Cambodia’s Mass Faintings Continue
Cambodia’s mass fainting episodes continue to rise. On November 19, a farmer sprayed insecticide on rice in Kandal province, prompting 100 workers in a nearby South Korean-owned toy factory to become weak, dizzy, vomit, and faint. Thus far in 2015, 1200 Cambodian factory workers have fainted. The faintings tend to occur with factory workers— vulnerable to sub-par and stressful working conditions, poverty, and malnutrition—and the episodes are considered to be a “mass psychogenic illness” among the workers. Earlier this month, one garment worker died and 21 garment workers were hospitalized after a mass fainting at a Chinese-owned factory. Students are now suffering from fainting episodes. On November 14, Cham Muslim students fainted at their boarding house in Tbong Khmum province. The female students told police that they saw shadows of people underneath the stilted building, prior to the mass fainting. The possibility of a poison attack is being investigated in the community, which is facing increased discrimination against Muslims. Their nearby school, which was built by and intended for Muslims, has previously been subjected to vandalism. The school’s owner claims that he received a death threat this month, threatening his life if he did not turn the school over to the Cham people in the village. The police are still investigating the motives behind the attack and have not made any arrests.
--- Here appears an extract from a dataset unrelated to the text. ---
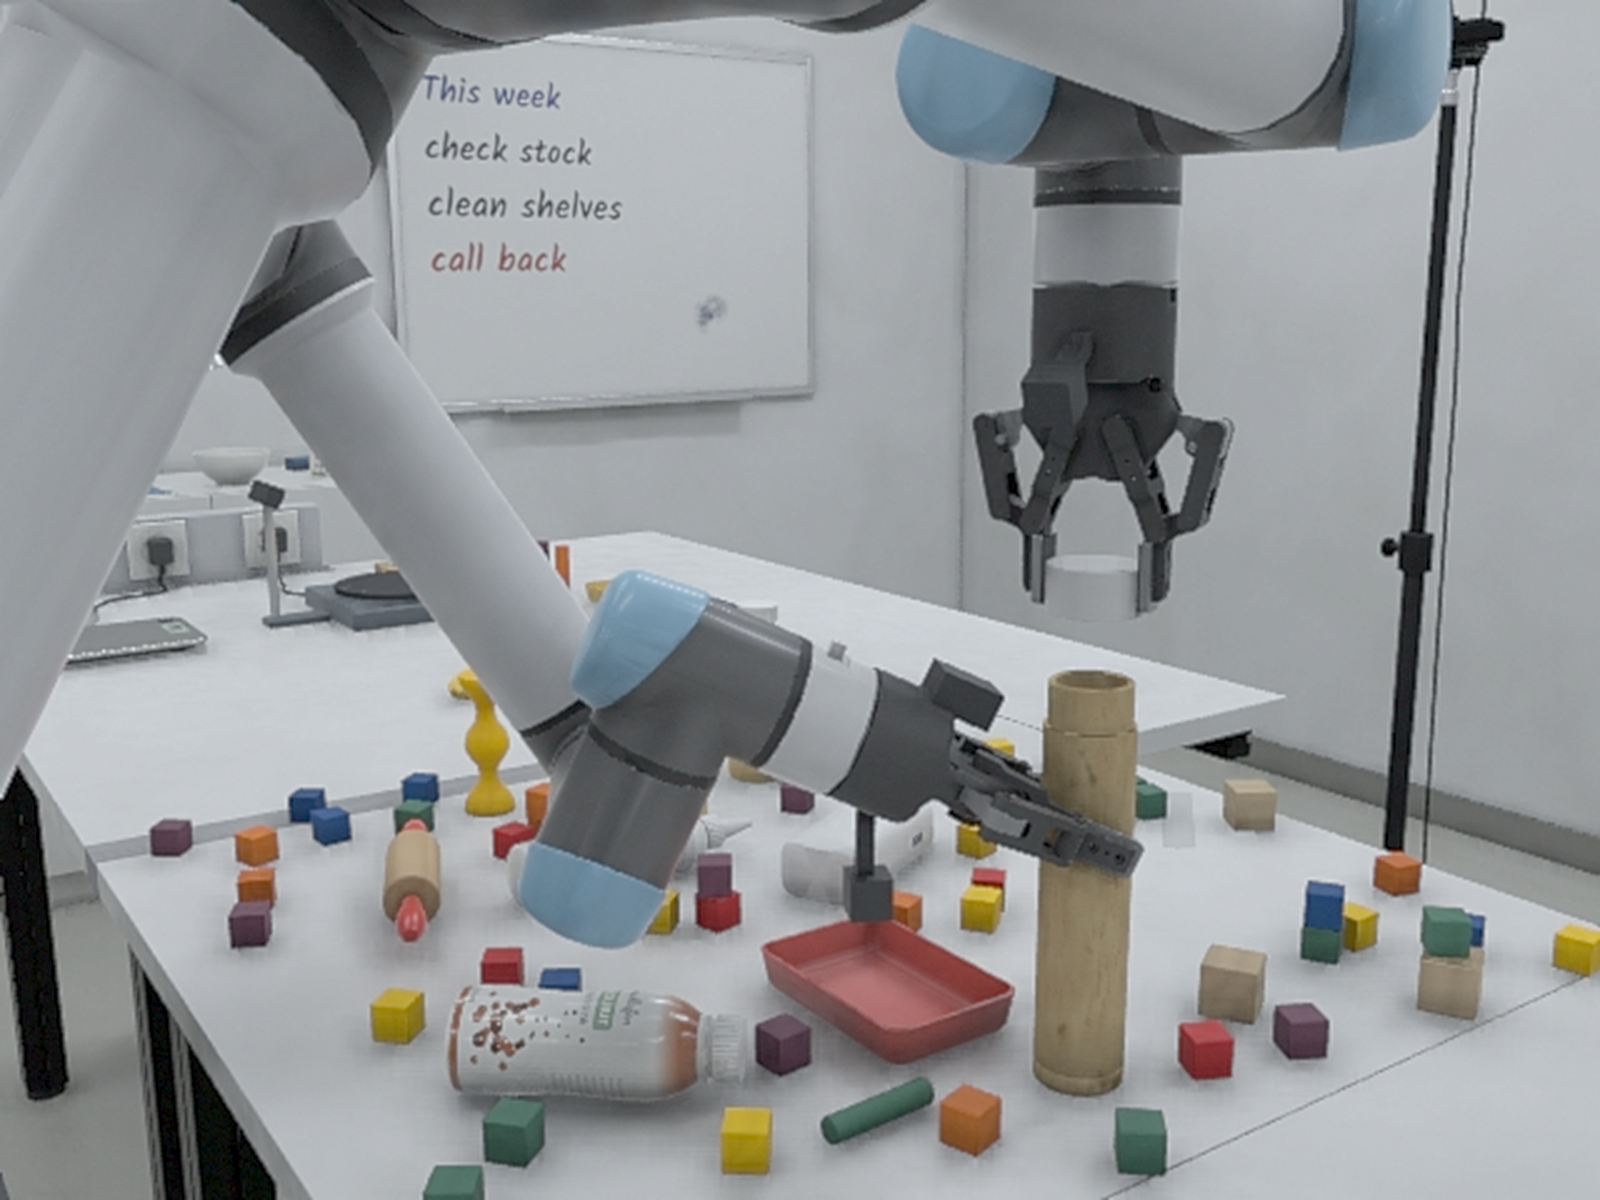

David, Sen. “Muslim schoolgirls ‘gassed’ in Tbong Khmum.” The Phnom Penh Post. November 17, 2015.
Mass faintings strike Cambodian factories. The Nation: Pakistan. November 21, 2015.
Sokhean, Ben. Death Threat Preceded Mass Fainting. The Cambodia Daily. November 19, 2015.
Sokhean, Ben. Mass Fainting at Factory After Farmer Uses Insecticide Nearby. The Cambodia Daily. November 20, 2015.